And that’s where the ‘data problem’ becomes tactical pain. Parties rely on registration as a proxy for preference. But when registration becomes a tactical move—an access pass—that proxy breaks. Targeting models, turnout forecasts, and messaging priorities all assume the accuracy of that proxy. It’s a house of cards if the proxy is fake.
You wanted us on your team. You got us on your roster. Not the same thing. That’s the short version.
I know I sound cynical. But I also think voters are smarter than parties give them credit for. If the party is going to try to have it both ways—exclude NPA from primaries and then recruit them for registration numbers—voters will respond in a way that makes that strategy self-defeating. Data will be polluted, and the party will notice eventually.
Let me tell you this: 70% of unaffiliated voters tell pollsters both parties are ‘too extreme.’ 77% call their exclusion from primaries ‘unfair.’ Those are huge numbers. That’s not confusion; that’s a broad perception of exclusion and extremity that parties ignore at their peril.
Here’s a thought experiment: imagine you run a customer loyalty program, but customers can’t influence product decisions unless they pay for a premium membership. Then you close the free voting booth and ask them to sign up. Some will sign up. Some will play the system. Your membership numbers will spike — but your customer feedback will vanish because people signed up for access, not because they love your brand. The same thing is happening here.

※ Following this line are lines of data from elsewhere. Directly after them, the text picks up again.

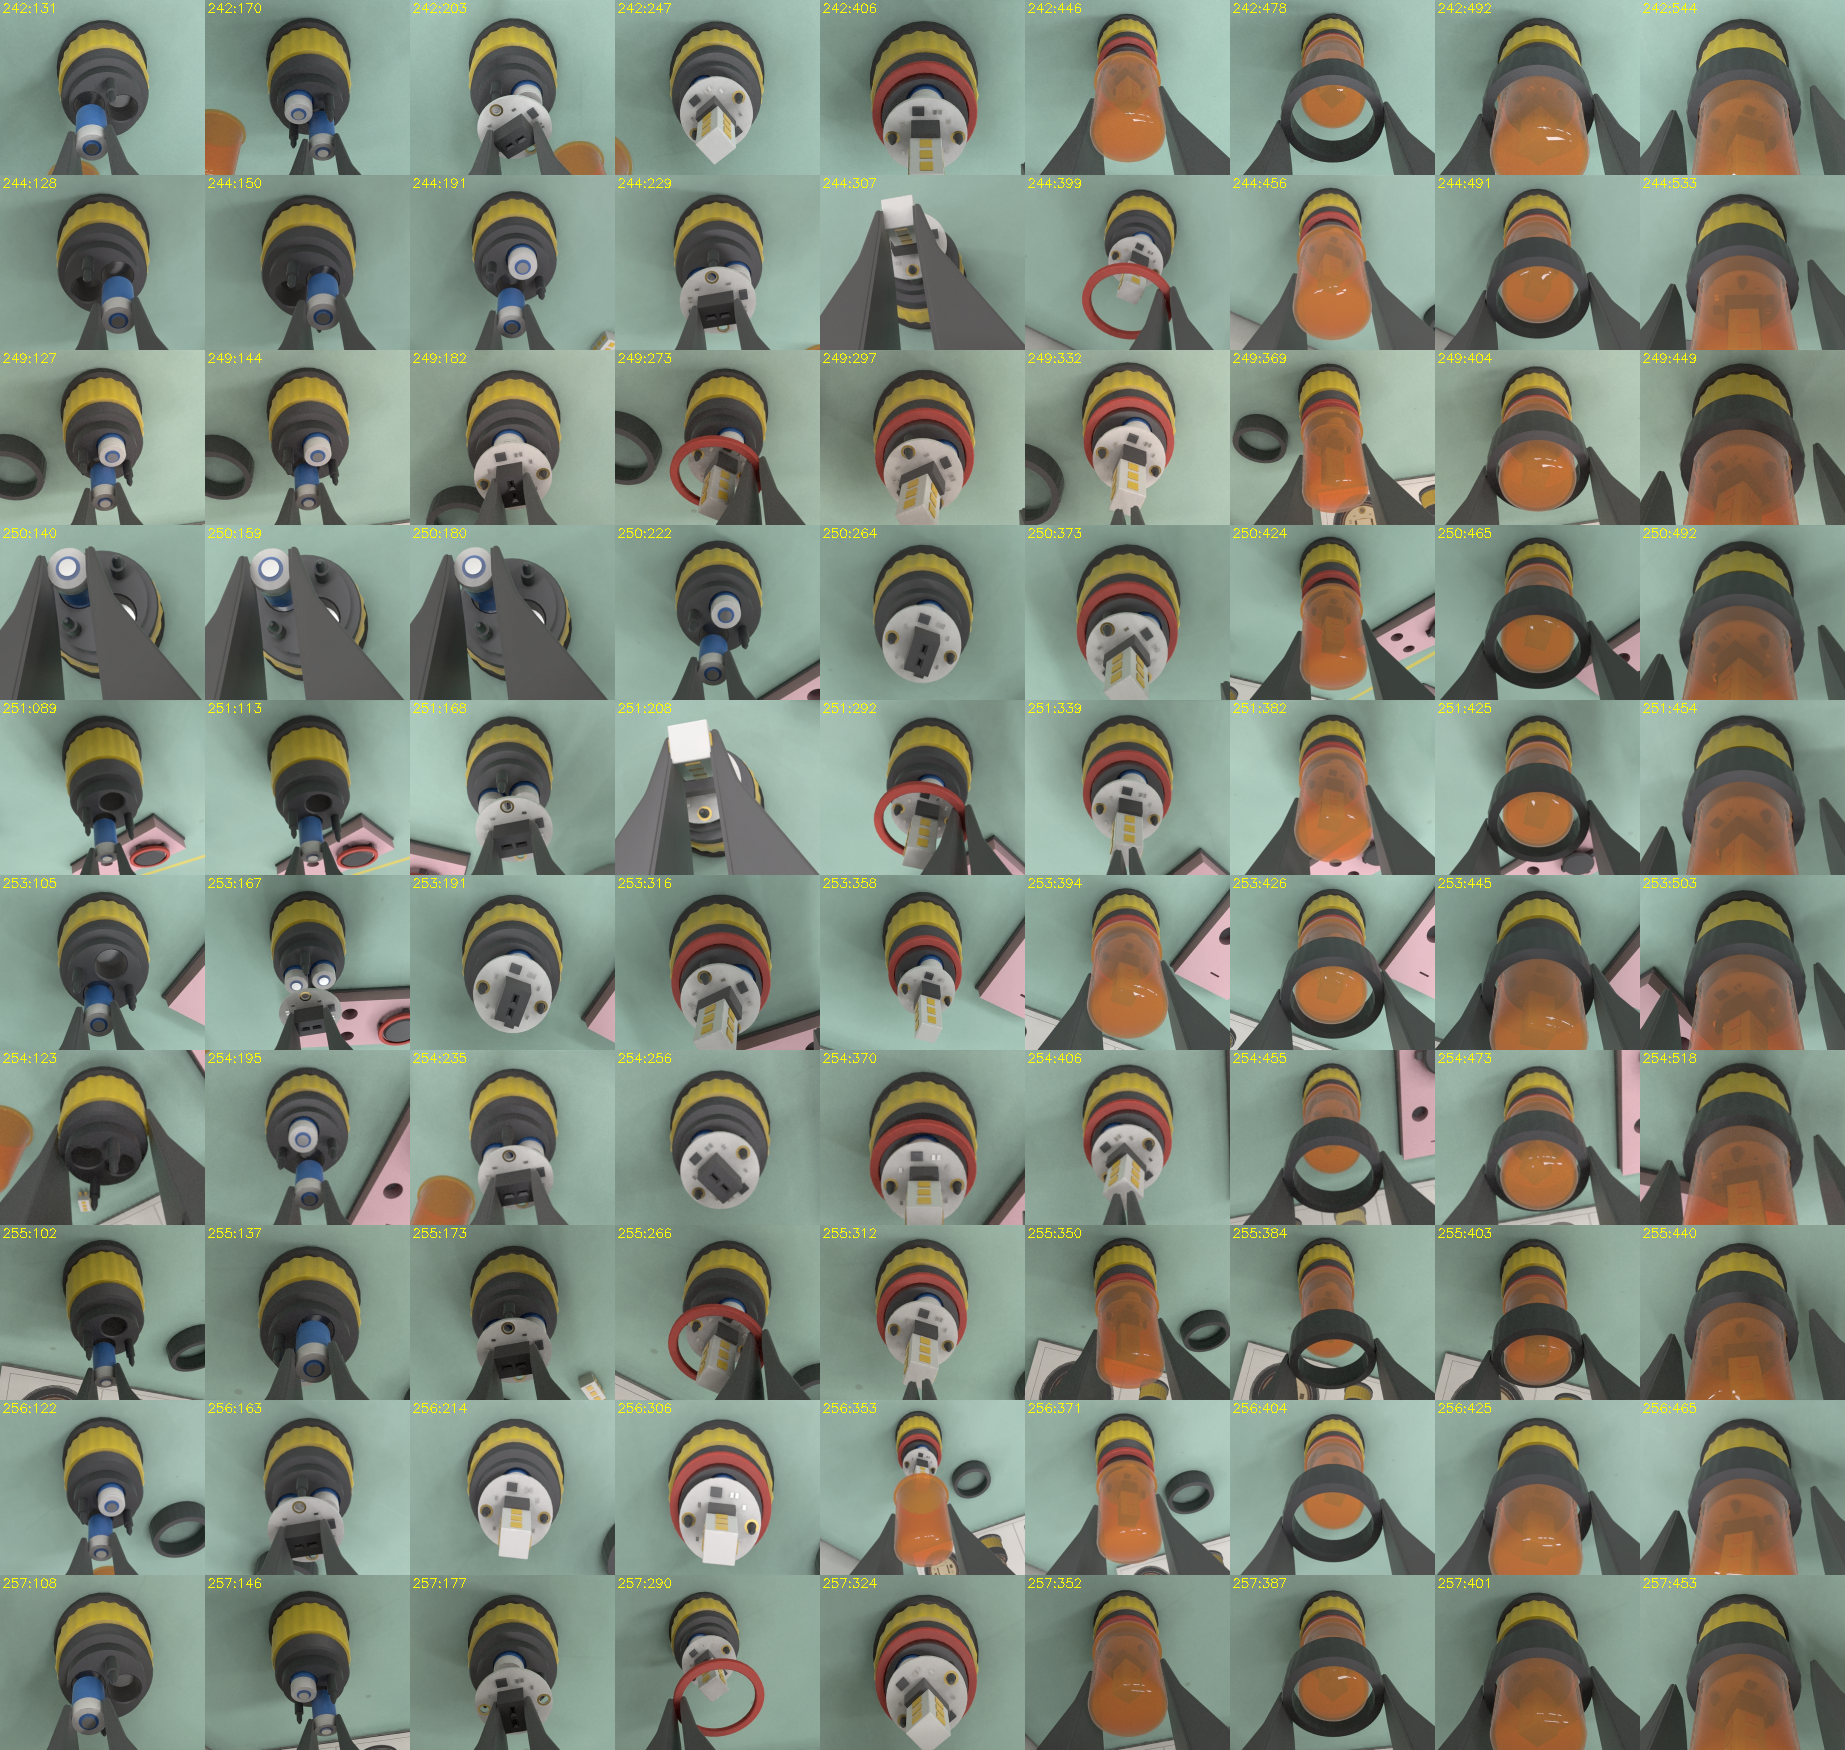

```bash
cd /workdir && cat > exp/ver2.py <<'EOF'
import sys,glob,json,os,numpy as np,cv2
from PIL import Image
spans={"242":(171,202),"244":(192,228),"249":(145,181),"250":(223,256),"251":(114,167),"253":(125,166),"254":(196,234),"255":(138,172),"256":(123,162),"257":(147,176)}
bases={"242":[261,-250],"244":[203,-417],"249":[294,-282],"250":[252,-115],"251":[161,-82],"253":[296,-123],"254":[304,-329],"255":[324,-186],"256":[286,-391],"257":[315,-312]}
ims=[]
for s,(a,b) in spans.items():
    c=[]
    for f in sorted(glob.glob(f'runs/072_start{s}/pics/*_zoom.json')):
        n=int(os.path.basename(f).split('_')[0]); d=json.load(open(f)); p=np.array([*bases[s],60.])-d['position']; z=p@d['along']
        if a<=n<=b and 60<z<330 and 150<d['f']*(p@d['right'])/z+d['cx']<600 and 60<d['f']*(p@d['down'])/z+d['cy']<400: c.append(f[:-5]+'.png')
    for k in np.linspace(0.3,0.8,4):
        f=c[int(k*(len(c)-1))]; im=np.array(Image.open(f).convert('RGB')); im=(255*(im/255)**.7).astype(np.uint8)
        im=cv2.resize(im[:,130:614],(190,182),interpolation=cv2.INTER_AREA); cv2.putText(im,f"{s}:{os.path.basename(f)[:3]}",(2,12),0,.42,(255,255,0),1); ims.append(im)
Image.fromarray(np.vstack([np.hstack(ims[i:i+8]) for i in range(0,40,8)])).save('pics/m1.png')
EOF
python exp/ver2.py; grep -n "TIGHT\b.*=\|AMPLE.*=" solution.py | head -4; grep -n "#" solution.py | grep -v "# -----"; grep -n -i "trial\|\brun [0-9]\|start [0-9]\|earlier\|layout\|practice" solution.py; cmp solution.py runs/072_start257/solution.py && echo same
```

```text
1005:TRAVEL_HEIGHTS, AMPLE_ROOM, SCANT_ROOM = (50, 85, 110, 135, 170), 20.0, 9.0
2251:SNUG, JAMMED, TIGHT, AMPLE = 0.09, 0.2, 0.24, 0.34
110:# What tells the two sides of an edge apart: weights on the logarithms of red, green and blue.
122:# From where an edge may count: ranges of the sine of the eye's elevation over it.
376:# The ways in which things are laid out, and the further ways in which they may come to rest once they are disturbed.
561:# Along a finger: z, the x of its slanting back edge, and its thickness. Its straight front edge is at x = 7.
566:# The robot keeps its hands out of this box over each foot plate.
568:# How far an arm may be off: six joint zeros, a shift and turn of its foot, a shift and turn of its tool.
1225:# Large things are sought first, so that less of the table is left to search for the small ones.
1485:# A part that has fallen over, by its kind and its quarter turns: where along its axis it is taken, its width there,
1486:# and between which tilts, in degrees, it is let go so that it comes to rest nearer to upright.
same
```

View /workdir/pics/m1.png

By the way — the parties claim this is about ‘party integrity.’ That’s political-speak for gatekeeping. They want a reliable electorate in primaries who will choose candidates aligned with internal priorities. That’s—on the face of it—an understandable interest. But the result of these rules and recruitment pushes is that party registration becomes a hollow credential for access instead of a meaningful measure of loyalty.
Which raises a bigger question: what does party membership mean in 2025? If almost half of the electorate identifies as unaffiliated, and that number is even higher among young people, then parties that insist on closed systems are increasingly out of step with how Americans see political identity. They’re trying to have the cake and eat it too.
Look, I don’t think parties are evil masterminds plotting to deceive voters. Most of this is logic-driven: the party elite sees risk and uses rules to control that risk. But rules that lean heavily toward exclusion have consequences they either don’t want to see or don’t understand.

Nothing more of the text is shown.